Oasis hacia la tierra prometida
Durante siete siglos fuimos el orgullo de Turín. El agua de un canal del río Dora impulsaba los mecanismos de nuestras muelas de piedra que giraban día y noche.
Éramos dieciocho molinos. Por nuestras venas corría sangre común. Convertíamos los granos de trigo en costales de harina; anticipo del pan horneado. Transformábamos las mazorcas en harina de maíz; fundamento de la polenta que aplaca el hambre en los hogares pobres.
Habíamos sobrevivido a patronos sin escrúpulos y a épocas de carestía. Las sequías tampoco consiguieron detener nuestro girar. A nuestro alrededor crecía una población formada por los molineros y sus familias.

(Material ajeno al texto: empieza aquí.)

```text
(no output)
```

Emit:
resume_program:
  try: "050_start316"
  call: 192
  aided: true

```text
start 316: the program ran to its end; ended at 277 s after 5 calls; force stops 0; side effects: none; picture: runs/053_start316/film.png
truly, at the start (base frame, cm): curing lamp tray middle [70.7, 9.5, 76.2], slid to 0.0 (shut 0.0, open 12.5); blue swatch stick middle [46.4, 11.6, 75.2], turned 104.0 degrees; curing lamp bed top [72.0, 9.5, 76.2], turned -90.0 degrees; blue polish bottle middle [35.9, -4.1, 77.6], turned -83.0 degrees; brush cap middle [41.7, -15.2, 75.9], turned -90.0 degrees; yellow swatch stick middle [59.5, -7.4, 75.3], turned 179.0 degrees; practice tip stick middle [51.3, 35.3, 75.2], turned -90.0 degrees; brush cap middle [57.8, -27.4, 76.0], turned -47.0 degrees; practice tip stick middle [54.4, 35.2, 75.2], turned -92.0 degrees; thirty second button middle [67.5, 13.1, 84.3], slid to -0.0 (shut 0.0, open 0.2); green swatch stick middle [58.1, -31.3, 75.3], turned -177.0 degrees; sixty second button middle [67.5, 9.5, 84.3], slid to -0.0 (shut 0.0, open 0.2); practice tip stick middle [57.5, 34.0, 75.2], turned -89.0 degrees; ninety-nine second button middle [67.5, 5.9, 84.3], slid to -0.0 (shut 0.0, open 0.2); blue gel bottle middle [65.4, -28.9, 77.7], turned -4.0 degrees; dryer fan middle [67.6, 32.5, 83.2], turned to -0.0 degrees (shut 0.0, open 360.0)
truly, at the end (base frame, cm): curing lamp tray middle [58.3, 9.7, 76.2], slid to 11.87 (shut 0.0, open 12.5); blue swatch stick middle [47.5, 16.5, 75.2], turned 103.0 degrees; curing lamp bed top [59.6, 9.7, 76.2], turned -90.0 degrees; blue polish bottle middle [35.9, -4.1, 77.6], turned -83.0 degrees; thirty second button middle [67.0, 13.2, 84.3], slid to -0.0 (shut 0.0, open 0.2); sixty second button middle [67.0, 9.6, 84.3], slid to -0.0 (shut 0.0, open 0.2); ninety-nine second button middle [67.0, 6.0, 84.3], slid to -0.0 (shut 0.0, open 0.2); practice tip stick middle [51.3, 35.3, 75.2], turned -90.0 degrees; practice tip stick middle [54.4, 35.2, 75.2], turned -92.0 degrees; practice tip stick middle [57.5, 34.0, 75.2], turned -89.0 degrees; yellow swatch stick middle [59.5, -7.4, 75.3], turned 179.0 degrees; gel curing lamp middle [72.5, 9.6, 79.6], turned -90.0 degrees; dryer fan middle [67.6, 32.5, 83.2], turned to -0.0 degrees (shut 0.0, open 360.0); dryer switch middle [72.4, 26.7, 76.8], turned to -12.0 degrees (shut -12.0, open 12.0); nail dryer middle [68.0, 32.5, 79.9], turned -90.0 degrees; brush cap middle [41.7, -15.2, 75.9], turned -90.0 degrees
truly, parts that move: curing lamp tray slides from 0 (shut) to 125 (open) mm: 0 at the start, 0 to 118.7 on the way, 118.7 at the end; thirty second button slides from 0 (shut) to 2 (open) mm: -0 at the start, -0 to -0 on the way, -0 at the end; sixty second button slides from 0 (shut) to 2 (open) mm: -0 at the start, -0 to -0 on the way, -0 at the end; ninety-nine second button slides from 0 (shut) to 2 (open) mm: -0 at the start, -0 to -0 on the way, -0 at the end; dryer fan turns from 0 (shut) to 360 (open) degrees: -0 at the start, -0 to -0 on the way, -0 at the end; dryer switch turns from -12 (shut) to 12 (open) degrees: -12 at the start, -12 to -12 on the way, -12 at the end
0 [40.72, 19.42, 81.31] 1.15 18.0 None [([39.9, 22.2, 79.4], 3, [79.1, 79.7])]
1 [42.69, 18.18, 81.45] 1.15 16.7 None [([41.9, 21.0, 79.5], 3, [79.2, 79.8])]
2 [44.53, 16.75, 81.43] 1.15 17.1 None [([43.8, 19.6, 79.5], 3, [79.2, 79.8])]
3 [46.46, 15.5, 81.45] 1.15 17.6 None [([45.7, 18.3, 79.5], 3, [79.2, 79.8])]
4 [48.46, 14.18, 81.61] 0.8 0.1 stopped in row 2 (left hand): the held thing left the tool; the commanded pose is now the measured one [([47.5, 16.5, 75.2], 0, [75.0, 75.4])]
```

Nunca olvidaremos aquel día que tanto alteró nuestra existencia. Escuchamos un murmullo lejano. Cuando tomamos conciencia de lo que acontecía, un clamor nuevo lo invadía todo. Sus voces jóvenes taparon el ruido de la molienda. Sus risas se impusieron al rechinar de nuestros ejes.
Les observamos sorprendidos. Un primer grupo de muchachos portaba un ajuar propio de monjes: reclinatorios, cuadros de santos, candelabros, casullas, vinajeras y una diminuta estatua de la Virgen. Otro grupo acarreaba bártulos de feria: zancos, aros, oscuras ranas de bronce con la boca abierta, cuerdas y bochas. ¡Desacostumbrado paisanaje para molinos y molineros!
Como si de un nuevo pueblo hebreo se tratara, plantaron su tienda a nuestro lado. Les guiaba un sacerdote joven llamado Don Bosco. Por vez primera en nuestra dilatada historia, nos convertimos en una Tierra Prometida. Ellos tiñeron nuestro suelo con colores de alegría. El cansino rodar de nuestras muelas se acompasó al ritmo de sus cantos y plegarias.
Pero todo cambió una tarde gris de otoño. Cesaron súbitamente sus risas. Se detuvieron sus juegos… De nada sirvieron nuestras súplicas. Marcharon sin un adiós.
Tras su partida nos invadió la nostalgia y el desencanto. Tomamos conciencia de la dura realidad: no habíamos conseguido ser su tierra prometida. Regresamos a la rutina.
Días después supimos que los molineros habían hecho todo lo posible para expulsarles. Quizás temían que aquellas vidas jóvenes les despertaran de la lánguida modorra de su existencia.
Tras esta historia, todavía nos mantuvimos en pie durante un siglo. Al fin, quedamos obsoletos. Las autoridades decidieron derribarnos. Nuestros vetustos muros provocaron al caer una densa polvareda. Mientras se desvanecía nuestra vida, recordamos los meses pasados con los chicos de Don Bosco. Aunque nos hubiera gustado convertirnos en su definitiva tierra prometida, valió la pena ser un oasis de paso para ellos y para Don Bosco.
Nota: Julio 1845. Don Bosco obtiene permiso para trasladarse con sus muchachos a Los Molinos del río Dora. Cuatro meses después, a causa de las protestas de los molineros, el ayuntamiento retira la autorización. El Oratorio seguirá peregrinando (MBe II, 233-237; 256-259).